When we got back into reading the interview, we read the parts on "Constructing a Socialist Economy," "Struggle in the Countryside," and "Changing Circumstances and Changing Thinking," to address the question raised about people starving.

When we read the part about collectivization of agriculture, people wanted to talk more about what was the struggle over this: who were the kulaks and where did the opposition to collectivization come from. I explained, drawing from the article, that the kulaks were the rich peasants, who owned land and were more privileged. Collectivization meant taking away some of that land and privilege so that more land was in the hands of the people collectively to be worked on to meet the needs of the society collectively (so that there would NOT be people starving!). The kulaks didn't want their land taken away and thus opposed and resisted collectivization. The woman who had traveled to Germany said, "I could see why they would feel that way," even though she didn't think it was good they were opposing collectivization. She went on to say that she thinks it might be a characteristic of human nature to feel that way. I said it's not true that it's part of human nature for people to want more than others around them. She said she didn't think it was "wanting more than others," but resenting other people getting something they didn't work for, when you did work for it, that is human nature. And she was raising all this from the standpoint of trying to imagine a future world where these kinds of relations are no longer in place, and having a hard time doing so.

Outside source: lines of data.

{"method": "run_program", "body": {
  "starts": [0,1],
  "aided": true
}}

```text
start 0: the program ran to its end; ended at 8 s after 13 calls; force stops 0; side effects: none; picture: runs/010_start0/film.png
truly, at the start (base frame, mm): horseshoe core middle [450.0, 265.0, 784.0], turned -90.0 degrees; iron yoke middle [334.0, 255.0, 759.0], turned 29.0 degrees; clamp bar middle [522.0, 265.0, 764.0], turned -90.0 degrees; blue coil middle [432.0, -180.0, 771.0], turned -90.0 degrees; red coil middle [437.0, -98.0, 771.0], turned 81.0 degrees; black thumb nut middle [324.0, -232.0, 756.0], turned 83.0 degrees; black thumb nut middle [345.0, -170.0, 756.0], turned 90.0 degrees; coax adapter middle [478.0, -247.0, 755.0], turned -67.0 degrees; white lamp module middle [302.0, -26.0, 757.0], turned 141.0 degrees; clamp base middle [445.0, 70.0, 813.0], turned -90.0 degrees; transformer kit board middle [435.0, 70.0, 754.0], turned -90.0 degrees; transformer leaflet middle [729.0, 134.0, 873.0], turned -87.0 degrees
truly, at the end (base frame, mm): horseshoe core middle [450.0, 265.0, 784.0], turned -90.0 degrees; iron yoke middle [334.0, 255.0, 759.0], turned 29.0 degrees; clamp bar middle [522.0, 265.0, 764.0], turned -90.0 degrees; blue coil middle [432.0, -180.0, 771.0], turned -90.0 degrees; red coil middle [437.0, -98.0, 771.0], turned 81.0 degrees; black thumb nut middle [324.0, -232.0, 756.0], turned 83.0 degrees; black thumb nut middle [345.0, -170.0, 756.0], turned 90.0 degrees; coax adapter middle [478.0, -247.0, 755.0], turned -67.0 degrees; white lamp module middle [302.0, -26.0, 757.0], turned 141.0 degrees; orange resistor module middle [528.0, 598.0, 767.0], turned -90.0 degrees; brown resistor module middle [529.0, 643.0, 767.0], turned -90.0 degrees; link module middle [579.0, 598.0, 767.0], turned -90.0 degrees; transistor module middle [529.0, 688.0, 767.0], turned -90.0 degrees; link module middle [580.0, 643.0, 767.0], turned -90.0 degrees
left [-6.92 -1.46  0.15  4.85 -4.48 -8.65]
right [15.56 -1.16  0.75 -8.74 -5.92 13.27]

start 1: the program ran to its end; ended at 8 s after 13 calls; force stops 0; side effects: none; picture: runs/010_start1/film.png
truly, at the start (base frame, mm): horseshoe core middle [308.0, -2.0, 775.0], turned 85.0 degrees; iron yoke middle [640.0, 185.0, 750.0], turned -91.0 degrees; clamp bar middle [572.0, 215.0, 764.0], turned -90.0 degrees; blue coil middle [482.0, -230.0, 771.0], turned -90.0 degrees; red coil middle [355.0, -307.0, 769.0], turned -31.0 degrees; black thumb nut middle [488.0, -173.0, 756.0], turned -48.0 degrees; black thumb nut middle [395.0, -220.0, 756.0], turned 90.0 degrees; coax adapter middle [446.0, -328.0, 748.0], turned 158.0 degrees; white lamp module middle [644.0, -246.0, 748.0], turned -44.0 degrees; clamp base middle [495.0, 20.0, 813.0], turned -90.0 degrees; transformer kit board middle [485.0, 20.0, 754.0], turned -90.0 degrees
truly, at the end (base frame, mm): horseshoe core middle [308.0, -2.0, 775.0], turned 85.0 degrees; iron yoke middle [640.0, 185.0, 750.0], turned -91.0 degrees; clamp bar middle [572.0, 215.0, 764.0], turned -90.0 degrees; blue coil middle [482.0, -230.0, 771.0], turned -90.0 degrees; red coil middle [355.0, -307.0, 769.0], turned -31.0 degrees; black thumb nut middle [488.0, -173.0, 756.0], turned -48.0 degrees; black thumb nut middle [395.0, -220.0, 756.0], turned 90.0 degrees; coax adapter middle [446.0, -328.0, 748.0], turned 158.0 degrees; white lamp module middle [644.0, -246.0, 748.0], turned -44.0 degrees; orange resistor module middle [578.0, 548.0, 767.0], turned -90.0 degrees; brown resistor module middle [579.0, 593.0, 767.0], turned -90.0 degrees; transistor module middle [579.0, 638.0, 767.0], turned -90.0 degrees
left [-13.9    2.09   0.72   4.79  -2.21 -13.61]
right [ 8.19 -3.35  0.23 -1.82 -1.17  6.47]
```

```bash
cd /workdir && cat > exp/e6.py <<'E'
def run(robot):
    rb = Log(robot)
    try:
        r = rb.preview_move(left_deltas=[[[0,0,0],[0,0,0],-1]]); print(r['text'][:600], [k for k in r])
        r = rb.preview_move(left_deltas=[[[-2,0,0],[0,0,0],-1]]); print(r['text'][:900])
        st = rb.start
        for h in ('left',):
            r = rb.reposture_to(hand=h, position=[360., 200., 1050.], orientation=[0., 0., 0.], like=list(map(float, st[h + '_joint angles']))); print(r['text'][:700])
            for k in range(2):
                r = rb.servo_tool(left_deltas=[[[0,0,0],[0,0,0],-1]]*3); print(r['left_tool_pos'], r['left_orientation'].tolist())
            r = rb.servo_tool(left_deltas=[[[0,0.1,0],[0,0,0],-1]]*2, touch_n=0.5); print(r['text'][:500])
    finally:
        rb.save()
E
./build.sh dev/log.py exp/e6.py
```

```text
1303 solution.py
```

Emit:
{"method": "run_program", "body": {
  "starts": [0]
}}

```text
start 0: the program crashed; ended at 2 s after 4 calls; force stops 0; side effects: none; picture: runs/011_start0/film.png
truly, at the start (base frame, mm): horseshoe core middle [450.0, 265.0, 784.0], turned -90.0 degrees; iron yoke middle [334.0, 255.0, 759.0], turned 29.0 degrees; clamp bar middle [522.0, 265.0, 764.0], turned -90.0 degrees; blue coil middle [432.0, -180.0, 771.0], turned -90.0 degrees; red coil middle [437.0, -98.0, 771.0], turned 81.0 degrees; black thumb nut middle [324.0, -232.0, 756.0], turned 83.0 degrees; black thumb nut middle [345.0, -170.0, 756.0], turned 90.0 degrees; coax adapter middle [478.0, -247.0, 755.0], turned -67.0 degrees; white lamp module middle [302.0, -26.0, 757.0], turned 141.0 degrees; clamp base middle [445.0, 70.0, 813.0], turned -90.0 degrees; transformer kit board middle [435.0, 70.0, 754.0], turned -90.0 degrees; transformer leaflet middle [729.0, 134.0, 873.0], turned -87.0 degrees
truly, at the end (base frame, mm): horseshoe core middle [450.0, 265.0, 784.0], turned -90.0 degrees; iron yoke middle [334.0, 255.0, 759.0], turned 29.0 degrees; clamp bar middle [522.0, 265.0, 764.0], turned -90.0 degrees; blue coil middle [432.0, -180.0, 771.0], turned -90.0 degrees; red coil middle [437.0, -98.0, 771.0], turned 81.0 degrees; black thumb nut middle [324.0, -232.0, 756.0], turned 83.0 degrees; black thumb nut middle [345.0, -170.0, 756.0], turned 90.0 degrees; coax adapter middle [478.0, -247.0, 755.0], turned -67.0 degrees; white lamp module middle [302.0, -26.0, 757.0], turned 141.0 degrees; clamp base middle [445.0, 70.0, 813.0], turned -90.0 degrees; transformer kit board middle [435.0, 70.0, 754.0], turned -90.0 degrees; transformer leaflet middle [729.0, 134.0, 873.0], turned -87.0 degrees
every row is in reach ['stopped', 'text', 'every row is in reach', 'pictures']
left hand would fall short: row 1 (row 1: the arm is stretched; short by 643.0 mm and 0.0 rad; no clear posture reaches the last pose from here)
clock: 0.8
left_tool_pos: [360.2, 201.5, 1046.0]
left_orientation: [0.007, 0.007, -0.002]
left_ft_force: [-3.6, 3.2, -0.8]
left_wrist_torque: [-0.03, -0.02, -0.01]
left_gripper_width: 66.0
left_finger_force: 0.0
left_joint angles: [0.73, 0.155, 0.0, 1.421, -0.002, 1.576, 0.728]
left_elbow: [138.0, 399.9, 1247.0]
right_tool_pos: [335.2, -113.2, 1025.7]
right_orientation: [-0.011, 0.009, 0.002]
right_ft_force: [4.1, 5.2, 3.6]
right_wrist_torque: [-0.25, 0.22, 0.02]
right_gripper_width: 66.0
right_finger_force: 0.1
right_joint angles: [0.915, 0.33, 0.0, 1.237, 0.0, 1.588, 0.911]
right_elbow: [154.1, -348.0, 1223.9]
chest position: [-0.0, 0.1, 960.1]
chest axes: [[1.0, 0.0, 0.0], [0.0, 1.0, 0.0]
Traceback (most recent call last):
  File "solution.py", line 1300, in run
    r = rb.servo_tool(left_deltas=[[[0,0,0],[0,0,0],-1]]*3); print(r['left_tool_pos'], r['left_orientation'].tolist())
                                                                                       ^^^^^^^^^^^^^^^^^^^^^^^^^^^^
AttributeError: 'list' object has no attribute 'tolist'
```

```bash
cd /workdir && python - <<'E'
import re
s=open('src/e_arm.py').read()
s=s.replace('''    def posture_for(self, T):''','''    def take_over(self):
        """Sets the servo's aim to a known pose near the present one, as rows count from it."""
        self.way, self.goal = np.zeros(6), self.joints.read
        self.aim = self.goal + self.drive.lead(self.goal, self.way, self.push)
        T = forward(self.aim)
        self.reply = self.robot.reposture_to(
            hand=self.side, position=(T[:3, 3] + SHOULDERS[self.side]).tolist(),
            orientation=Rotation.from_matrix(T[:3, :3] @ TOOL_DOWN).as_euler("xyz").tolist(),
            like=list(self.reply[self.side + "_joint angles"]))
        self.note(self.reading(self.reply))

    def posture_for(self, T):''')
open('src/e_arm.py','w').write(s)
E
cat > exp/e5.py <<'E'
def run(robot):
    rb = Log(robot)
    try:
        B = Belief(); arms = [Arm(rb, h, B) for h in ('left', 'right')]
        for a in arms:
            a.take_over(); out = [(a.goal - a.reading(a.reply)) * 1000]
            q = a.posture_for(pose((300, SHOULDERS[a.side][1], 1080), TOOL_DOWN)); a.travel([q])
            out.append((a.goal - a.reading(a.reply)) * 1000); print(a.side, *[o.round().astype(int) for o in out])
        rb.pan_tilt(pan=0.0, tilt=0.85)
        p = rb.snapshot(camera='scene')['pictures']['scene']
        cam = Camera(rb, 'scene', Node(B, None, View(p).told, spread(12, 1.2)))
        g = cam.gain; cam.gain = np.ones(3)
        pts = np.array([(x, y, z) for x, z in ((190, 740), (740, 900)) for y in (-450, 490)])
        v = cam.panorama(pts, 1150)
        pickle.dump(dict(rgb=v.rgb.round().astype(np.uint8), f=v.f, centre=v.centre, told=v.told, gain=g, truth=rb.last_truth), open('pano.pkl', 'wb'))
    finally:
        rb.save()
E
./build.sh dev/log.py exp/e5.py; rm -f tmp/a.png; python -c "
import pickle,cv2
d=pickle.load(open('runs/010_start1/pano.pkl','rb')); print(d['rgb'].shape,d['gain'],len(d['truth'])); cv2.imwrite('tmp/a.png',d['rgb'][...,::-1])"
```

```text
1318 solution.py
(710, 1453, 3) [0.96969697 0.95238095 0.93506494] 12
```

The young woman who had asked about people starving said that these ideas come from how we have been trained in this society, how we are taught to think about things. I agreed and went on to talk about how this kind of thinking is also generated from the way capitalist society works. I gave a hypothetical example of two business owners who want to fairly treat their workers and agree with each other to do that, not to try to get extra profit for themselves. But then, there's somebody else somewhere else in the world, (because it is a global system of capitalism) or even some other part of the country, that starts producing the same thing and paying the workers less so they can make the product cheaper. When that product starts taking over the market, the two business owners then are forced to cheapen their product or else they will eventually go out of business. This drive to compete comes out of how capitalism works, and colors everything in this society, is promoted in the culture and in society in general, and becomes the way people interact in all relations, even the most intimate, for example looking at other people for what you can get out of using them, or women competing and fighting each other over a man.

The woman who said she thought it might be human nature said she could see this about capitalism, but has such a hard time envisioning anything else because she's lived in this capitalist system so long. This brought us back to the interview, about the way people's thinking needs to change to build a new society. We looked at how the other problem with collectivization in the Soviet Union was that the work hadn't been done ideologically, to transform people's thinking, and this was brought home by the quote from Mao: "What good is state ownership of factories, warehouses, if cooperative values are not being forged?" When the woman who had been asking about all this brought up how people don't think this way, a young guy in the discussion answered that we have to struggle with them, to transform their thinking.

The discussion of the special issue wrapped up on that point, with people being appreciative of talking about this together and being able to learn from each other, and then had some discussion about the BA Everywhere campaign, planning fundraising activities and future discussions.